Como todos los detestables muchachos de su edad, Cale estaba harto de que le tomaran por tonto.

—¿Os lo estáis inventando?

El maître du sexe se indignó.

—¡Señor! ¡Somos famosos en todas partes por nuestros polos de saliva!

—Yo solo quiero… —Cale se detuvo, irritado e incómodo al mismo tiempo— lo… normal.

—¡Ah! —dijo el maître du sexe—. En la Casa de las Comodidades de Ruby ofrecemos lo extraordinario. Somos famosos por la originalidad, ante todo.

—Bueno, yo no la quiero.

—Comprendo —dijo el desdeñoso maître—. El señor desea el mode ordinaire.

—Si así se entiende mejor…

—¿El señor desea autoavalarse, o nuestro servicio de besos?

—¿Qué…?

—Los besos son un extra.

—¿Por qué? —Cale ahora estaba más desconcertado que indignado.

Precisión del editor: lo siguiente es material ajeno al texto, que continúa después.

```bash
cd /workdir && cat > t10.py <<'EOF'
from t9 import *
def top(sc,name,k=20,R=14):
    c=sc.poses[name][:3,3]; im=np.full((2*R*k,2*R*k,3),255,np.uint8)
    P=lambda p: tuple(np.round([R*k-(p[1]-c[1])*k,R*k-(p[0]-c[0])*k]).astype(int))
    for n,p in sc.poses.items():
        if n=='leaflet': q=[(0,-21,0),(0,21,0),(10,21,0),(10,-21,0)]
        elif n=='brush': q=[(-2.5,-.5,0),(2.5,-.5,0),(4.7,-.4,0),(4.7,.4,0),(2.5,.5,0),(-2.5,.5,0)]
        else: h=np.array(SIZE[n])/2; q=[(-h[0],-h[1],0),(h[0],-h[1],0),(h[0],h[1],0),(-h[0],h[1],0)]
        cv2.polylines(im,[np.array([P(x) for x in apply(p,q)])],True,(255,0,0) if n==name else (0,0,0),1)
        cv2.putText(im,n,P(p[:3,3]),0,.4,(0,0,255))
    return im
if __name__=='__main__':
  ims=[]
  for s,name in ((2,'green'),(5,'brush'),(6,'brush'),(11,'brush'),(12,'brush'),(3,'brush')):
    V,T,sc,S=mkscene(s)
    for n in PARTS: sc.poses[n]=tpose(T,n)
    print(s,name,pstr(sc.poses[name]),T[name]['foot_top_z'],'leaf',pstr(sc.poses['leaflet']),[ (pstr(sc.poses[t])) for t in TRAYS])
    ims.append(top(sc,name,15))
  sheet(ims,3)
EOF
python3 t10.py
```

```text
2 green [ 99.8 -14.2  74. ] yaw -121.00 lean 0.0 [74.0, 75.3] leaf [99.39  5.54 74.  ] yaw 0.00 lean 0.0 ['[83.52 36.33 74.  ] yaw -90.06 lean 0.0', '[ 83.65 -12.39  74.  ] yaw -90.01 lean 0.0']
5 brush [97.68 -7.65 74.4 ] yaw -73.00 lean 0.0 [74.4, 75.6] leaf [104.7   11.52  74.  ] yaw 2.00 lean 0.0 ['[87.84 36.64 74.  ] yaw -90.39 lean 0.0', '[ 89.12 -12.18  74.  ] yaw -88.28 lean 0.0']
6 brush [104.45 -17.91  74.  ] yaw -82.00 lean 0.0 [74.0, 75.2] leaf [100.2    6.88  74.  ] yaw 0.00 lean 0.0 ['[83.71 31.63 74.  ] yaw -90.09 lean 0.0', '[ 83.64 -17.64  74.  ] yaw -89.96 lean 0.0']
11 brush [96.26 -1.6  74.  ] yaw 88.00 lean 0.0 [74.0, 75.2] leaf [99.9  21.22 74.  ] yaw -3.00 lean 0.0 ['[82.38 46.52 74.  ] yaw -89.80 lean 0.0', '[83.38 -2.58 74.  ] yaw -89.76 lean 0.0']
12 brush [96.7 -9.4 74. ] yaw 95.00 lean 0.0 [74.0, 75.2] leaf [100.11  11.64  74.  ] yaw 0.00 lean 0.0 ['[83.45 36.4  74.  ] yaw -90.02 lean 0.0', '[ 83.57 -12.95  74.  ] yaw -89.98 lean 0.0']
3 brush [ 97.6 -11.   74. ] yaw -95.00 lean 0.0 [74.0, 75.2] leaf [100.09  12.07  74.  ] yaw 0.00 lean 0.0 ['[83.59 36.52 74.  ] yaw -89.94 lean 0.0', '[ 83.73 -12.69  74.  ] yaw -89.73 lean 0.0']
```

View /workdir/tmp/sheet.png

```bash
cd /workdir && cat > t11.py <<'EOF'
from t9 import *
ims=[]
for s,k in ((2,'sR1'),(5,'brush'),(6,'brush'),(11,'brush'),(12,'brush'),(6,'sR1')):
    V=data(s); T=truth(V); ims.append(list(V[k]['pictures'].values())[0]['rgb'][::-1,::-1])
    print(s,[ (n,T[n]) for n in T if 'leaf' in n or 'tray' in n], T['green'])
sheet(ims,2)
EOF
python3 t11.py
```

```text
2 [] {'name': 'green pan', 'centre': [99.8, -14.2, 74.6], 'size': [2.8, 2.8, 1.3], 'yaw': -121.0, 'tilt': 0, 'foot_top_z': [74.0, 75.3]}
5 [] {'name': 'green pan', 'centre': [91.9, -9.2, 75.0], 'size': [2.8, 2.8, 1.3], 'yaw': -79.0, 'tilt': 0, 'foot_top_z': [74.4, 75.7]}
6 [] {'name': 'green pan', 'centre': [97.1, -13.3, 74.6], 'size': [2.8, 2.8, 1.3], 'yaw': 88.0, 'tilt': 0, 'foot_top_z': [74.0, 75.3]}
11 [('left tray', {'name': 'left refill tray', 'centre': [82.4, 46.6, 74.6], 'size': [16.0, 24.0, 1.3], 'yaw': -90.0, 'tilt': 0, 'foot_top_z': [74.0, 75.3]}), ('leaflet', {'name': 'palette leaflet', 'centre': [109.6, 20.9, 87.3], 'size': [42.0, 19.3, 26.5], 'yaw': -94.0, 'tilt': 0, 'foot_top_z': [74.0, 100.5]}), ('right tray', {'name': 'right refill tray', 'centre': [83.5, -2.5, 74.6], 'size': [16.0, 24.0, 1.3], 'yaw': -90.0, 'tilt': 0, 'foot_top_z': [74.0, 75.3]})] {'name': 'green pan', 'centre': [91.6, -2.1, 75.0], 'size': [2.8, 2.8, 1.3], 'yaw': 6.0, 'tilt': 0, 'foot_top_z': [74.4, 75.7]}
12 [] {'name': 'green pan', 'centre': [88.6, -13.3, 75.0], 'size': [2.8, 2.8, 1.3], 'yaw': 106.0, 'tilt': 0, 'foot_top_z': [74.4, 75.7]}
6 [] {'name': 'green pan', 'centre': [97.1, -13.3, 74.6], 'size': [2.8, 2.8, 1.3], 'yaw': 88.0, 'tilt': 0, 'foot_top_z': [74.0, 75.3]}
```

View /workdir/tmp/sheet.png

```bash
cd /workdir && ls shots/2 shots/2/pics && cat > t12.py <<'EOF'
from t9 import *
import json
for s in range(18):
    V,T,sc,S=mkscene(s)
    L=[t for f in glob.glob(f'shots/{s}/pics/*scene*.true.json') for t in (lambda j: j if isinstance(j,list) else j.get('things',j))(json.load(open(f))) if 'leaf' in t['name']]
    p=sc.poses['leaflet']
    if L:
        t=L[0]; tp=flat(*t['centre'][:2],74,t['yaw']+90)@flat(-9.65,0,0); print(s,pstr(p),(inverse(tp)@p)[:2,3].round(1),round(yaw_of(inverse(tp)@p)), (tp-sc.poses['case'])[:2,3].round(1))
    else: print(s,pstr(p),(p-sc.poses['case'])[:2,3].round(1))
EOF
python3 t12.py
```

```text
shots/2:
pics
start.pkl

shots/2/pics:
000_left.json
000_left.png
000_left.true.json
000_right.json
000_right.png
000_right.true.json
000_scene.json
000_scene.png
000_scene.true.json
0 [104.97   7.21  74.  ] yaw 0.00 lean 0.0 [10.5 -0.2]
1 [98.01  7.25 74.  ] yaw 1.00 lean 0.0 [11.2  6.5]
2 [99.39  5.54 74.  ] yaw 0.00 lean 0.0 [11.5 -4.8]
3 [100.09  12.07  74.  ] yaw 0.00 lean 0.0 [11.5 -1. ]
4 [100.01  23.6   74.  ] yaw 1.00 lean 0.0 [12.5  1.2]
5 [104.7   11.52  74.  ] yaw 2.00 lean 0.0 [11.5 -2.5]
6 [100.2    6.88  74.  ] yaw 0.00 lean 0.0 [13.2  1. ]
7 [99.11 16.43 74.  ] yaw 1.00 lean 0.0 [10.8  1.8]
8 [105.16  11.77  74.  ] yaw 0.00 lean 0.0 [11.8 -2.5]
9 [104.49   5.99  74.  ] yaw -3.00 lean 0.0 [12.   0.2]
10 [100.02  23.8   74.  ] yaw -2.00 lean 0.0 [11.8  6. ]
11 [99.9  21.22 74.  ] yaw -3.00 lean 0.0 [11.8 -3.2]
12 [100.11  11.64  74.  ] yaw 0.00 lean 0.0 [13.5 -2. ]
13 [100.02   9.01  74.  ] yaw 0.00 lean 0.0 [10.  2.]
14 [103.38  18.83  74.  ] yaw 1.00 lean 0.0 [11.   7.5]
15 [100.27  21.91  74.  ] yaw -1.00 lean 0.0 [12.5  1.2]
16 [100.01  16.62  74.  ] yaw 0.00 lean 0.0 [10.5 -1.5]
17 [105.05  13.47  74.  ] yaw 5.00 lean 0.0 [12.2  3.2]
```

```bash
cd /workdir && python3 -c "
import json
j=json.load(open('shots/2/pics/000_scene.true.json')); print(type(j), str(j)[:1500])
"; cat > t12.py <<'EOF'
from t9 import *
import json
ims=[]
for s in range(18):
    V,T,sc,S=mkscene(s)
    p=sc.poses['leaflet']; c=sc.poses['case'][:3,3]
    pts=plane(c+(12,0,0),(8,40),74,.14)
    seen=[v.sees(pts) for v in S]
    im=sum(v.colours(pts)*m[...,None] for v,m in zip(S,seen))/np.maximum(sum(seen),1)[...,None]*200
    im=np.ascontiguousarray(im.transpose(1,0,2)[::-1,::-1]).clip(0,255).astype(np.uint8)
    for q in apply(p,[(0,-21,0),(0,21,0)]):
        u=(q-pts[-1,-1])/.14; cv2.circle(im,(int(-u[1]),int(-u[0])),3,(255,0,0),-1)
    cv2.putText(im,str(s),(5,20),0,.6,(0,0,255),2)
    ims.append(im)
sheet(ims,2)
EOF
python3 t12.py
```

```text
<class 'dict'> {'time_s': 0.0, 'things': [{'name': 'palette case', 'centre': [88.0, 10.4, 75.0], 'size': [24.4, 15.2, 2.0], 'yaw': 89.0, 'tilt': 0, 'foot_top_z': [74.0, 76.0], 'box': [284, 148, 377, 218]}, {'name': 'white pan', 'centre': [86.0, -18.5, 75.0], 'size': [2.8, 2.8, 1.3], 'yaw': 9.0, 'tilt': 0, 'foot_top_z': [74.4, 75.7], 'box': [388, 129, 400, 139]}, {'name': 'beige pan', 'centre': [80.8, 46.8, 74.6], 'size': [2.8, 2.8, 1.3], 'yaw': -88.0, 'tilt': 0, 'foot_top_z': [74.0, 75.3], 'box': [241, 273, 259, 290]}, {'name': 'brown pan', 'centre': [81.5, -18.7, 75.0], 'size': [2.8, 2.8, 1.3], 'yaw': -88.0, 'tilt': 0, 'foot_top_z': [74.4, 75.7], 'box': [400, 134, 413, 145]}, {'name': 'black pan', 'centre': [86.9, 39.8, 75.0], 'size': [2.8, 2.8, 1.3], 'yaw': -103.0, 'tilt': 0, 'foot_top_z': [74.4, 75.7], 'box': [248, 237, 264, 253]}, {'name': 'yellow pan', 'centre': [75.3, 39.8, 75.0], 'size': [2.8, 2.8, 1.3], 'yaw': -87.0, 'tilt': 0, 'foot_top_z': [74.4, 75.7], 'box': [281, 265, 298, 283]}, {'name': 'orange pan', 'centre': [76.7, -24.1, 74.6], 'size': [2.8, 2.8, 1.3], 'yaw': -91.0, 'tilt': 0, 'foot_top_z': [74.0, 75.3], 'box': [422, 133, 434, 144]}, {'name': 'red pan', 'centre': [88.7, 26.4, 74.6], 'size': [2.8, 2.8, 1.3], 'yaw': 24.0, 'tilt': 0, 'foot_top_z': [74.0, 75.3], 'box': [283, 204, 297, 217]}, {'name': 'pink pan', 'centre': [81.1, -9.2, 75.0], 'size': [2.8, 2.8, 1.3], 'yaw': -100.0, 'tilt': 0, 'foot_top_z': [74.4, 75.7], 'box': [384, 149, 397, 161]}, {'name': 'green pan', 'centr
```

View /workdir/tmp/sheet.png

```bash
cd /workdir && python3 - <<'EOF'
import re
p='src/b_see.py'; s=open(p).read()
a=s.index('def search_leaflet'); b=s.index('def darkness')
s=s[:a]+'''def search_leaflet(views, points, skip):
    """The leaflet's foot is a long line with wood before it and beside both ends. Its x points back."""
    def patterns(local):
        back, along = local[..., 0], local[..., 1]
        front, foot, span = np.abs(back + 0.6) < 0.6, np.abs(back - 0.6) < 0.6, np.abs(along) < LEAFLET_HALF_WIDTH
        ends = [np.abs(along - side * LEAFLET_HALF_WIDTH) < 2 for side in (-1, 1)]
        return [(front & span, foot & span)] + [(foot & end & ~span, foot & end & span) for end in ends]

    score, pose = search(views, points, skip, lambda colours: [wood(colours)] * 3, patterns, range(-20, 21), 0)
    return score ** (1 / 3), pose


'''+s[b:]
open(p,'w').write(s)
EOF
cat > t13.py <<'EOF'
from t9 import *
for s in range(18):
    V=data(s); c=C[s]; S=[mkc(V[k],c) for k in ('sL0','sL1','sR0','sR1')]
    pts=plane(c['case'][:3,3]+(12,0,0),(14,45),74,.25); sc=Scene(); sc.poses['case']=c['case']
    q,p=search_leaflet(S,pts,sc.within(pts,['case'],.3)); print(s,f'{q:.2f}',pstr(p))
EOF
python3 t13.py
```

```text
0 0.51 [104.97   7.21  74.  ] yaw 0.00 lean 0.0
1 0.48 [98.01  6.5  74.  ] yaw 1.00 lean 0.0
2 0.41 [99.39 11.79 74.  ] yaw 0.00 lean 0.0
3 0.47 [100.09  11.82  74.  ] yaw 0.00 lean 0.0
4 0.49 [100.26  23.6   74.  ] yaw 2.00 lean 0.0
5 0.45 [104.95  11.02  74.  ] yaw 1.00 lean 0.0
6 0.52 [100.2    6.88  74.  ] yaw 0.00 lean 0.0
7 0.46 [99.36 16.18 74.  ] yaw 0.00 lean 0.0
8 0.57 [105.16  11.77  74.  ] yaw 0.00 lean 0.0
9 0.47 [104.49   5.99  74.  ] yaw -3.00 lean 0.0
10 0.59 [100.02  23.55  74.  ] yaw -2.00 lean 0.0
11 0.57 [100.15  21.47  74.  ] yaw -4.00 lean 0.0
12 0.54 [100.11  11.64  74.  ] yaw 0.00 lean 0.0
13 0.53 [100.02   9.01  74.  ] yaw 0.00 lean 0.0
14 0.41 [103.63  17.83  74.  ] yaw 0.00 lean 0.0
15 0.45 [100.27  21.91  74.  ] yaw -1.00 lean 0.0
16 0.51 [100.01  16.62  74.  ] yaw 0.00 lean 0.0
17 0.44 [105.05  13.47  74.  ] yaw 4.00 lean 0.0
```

—Las filles de joie de Ruby son mujeres de calidad, y consideran el beso como el más íntimo de todos los actos. Por eso se pide un extra por él.

—¿Cuánto?

—Cuarenta dólares, señor.

—¿Por un beso…? No, gracias.

En la vida laboral de un maître du sexe, los clientes torpes eran la norma, pero aquel joven pálido con intensas ojeras (aunque ni lo de «pálido» ni lo de «intensas» hace realmente justicia a su color nada saludable) le estaba sacando completamente de quicio.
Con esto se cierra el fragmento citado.